La pensée de Todorov qui se déploie dans toute sa diversité et ses richesses dans des essais subtils et érudits, s’inscrit dans la grande tradition humaniste européenne. Ses mâitres avaient pour nom Rousseau, Benjamin Constant, Voltaire, Montaigne, mais aussi Tolstoï, Dostoïevski, Tchekov, Maïakovski ou Mikhaïl Bakhtine. Produit de ce métissage heureux de l’Est et de l’Ouest, l’essayiste a occupé une place singulière dans la pensée contemporaine, à la fois au cœur de ses préoccupations et ailleurs. Son parcours atypique fait penser à celui d’un Edouard Glissant ou d’un Edouard Saïd qui appartenaient eux aussi à une double tradition intellectuelle et culturelle.

Pionnier des études structuralistes

Dans les années 1950, c’est par le biais de l’analyse et de la critique littéraire que Todorov est entré dans le monde de l’écriture. Etudiant à l’université de Sofia (en Bulgarie), il s’intéresse aux formalistes russes et aux sciences du langage. Or faire la littérature était pour lui à l’époque, comme il l’a expliqué à une amie journaliste, avant tout une manière de « mettre à distance l’enjeu idéologique ». En effet, dans la Bulgarie de la Guerre froide, la chape de plomb communiste n’épargnait ni les jeunes ni les adultes. Mais la meilleure manière de mettre à distance le totalitarisme communiste, c’était de s’exiler. C’est ce que fait le jeune Bulgare lorsque, fuyant son pays, il vient s’installer à Paris en 1963. Il a 24 ans. Il poursuit ses études de littérature, se spécialisant, sous la direction de Roland Barthes, dans l’analyse structuraliste et la narratologie.

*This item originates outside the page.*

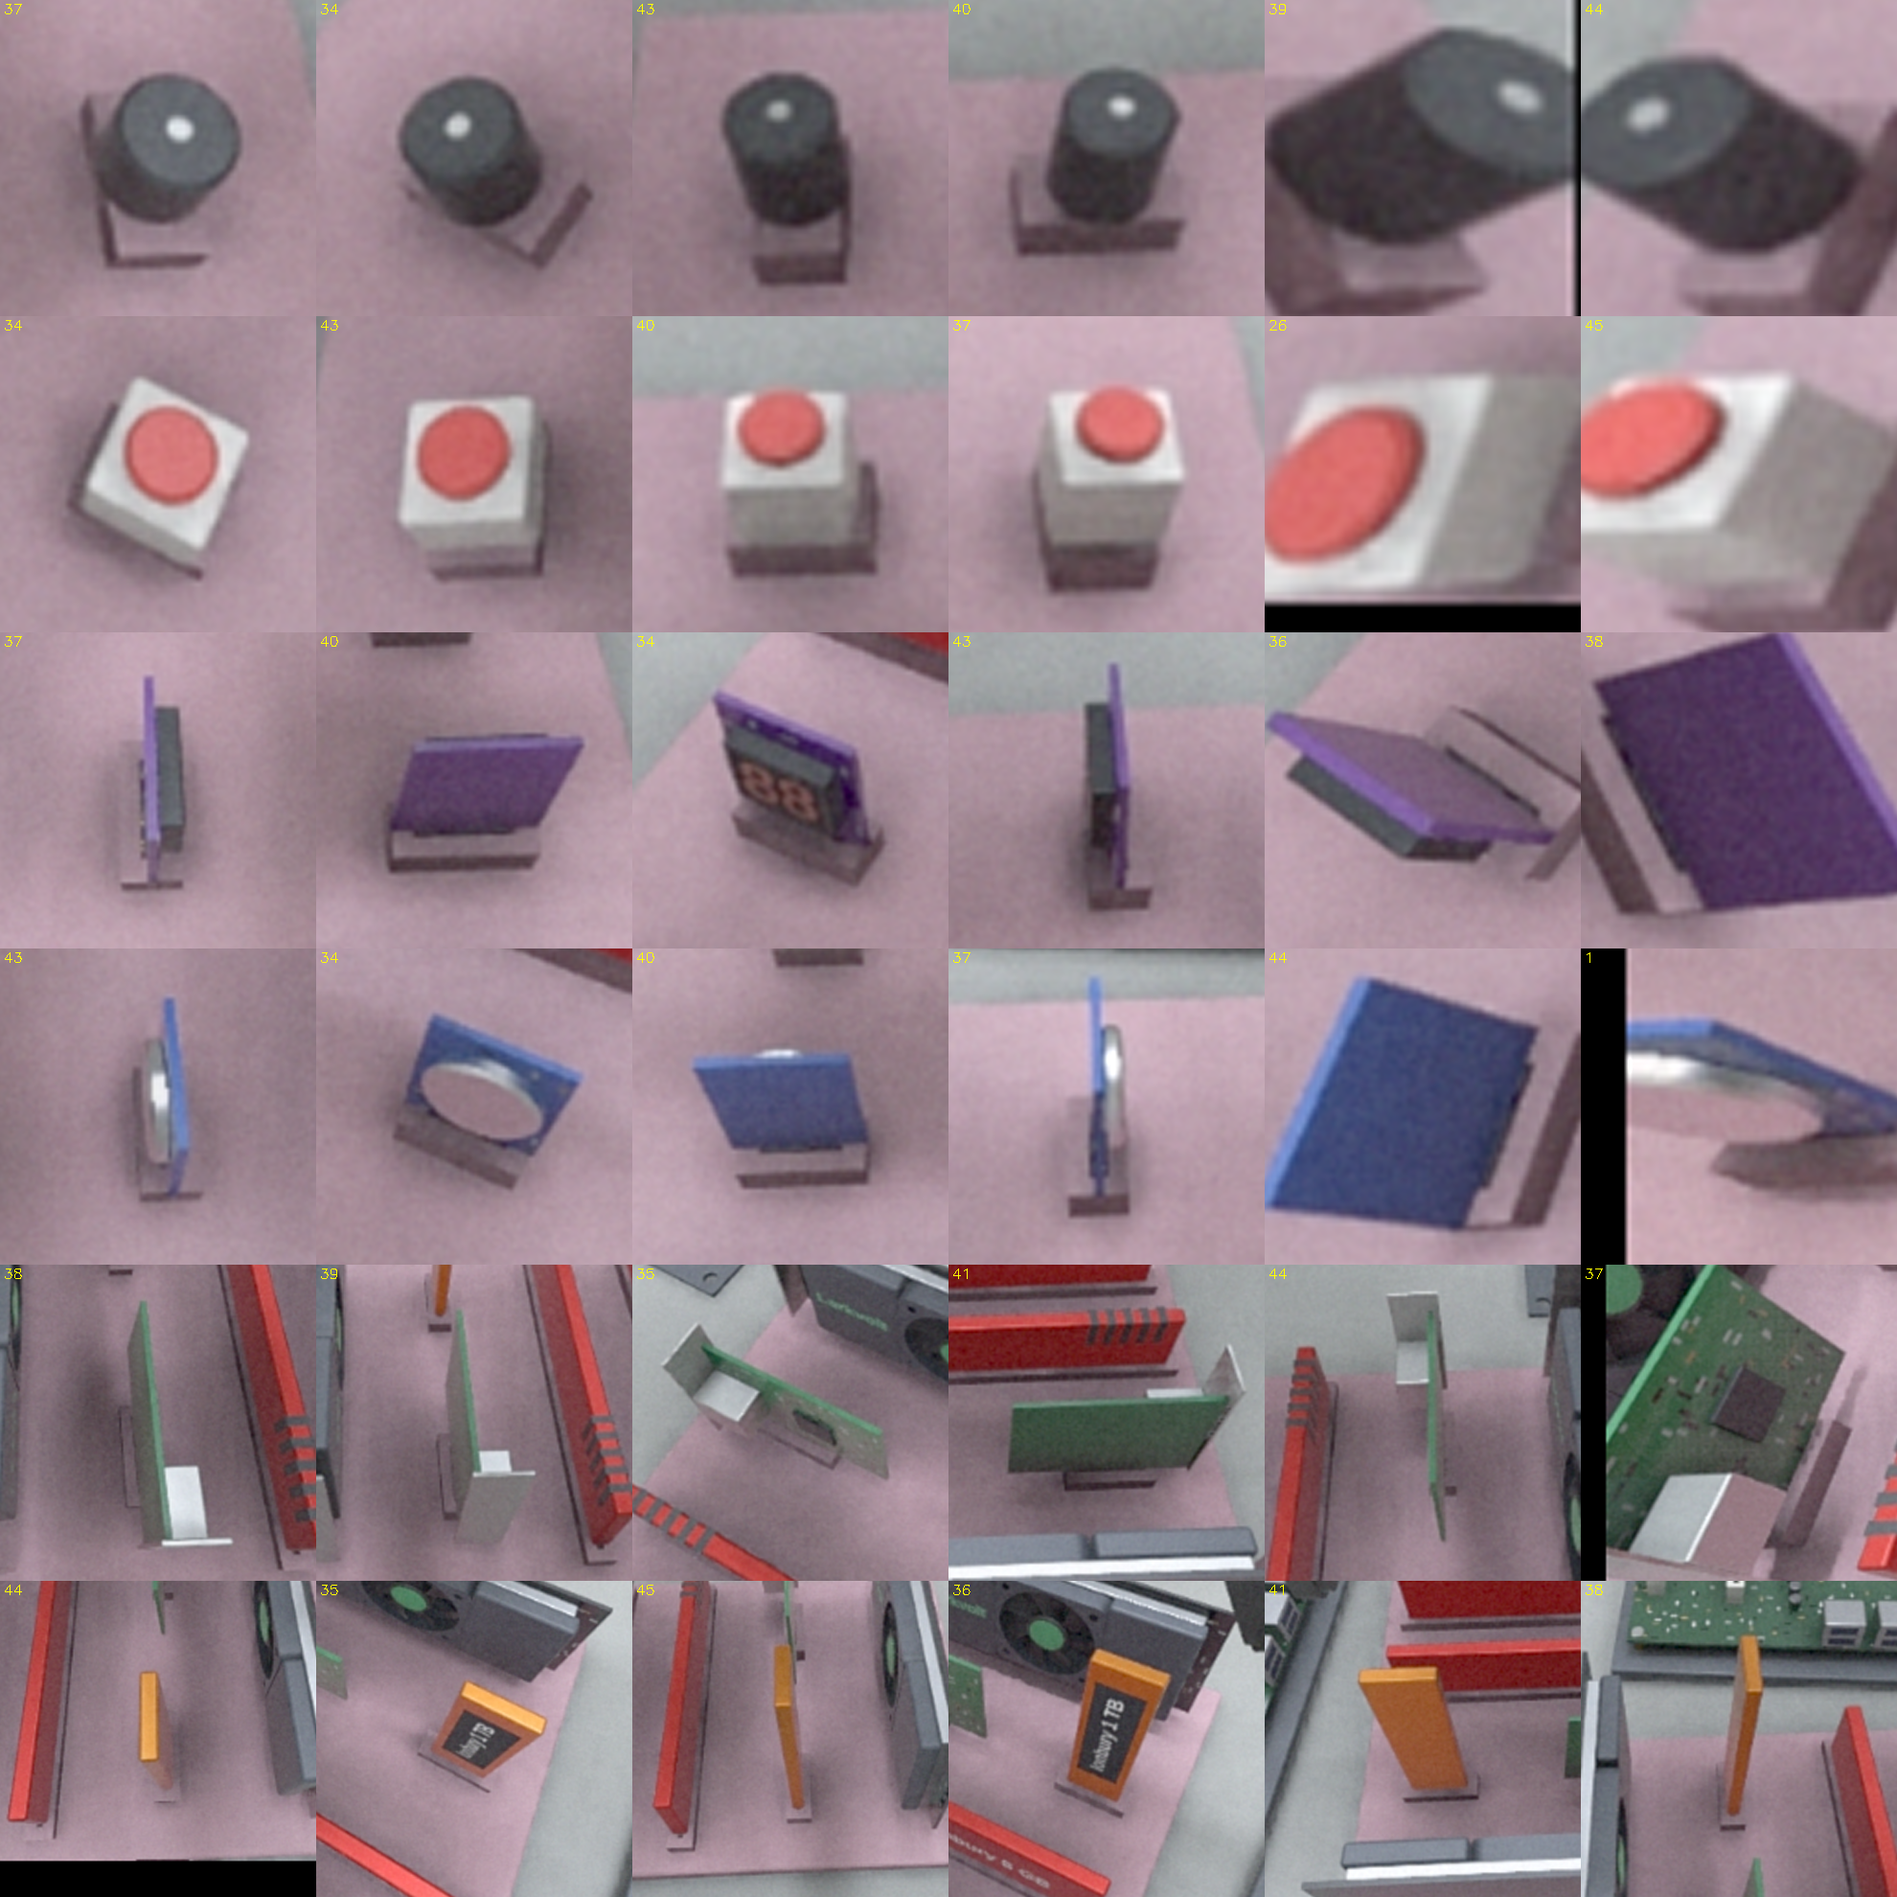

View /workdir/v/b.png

En 1965, il publie son premier livre, consacré aux formalistes russes. Cofondateur en 1970 de la revue « Poétique » avec son compère universitaire Gérard Genette, il s’impose dans le monde académique et universitaire en publiant dans la foulée son célèbre Introduction à la littérature fantastique (Seuil, 1970), devenue depuis un classique que tout étudiant en lettres digne de ce nom se doit de lire.

Questions de fond

Quant au grand public, il doit attendre pour faire connaissance avec la pensée humaniste de Tzvetan Todorov. Si ce dernier n’a jamais vraiment mis fin à ses travaux avant-gardistes en littérature et en analyse littéraire qu’il a poursuivis en tant que directeur de recherches au Centre national de recherches scientifiques (CNRS), sa production marque un tournant à partir des années 1980 pour s’intéresser à des questions de fond qui secouent la société française : altérité, histoire, identité, résistances, démocratie…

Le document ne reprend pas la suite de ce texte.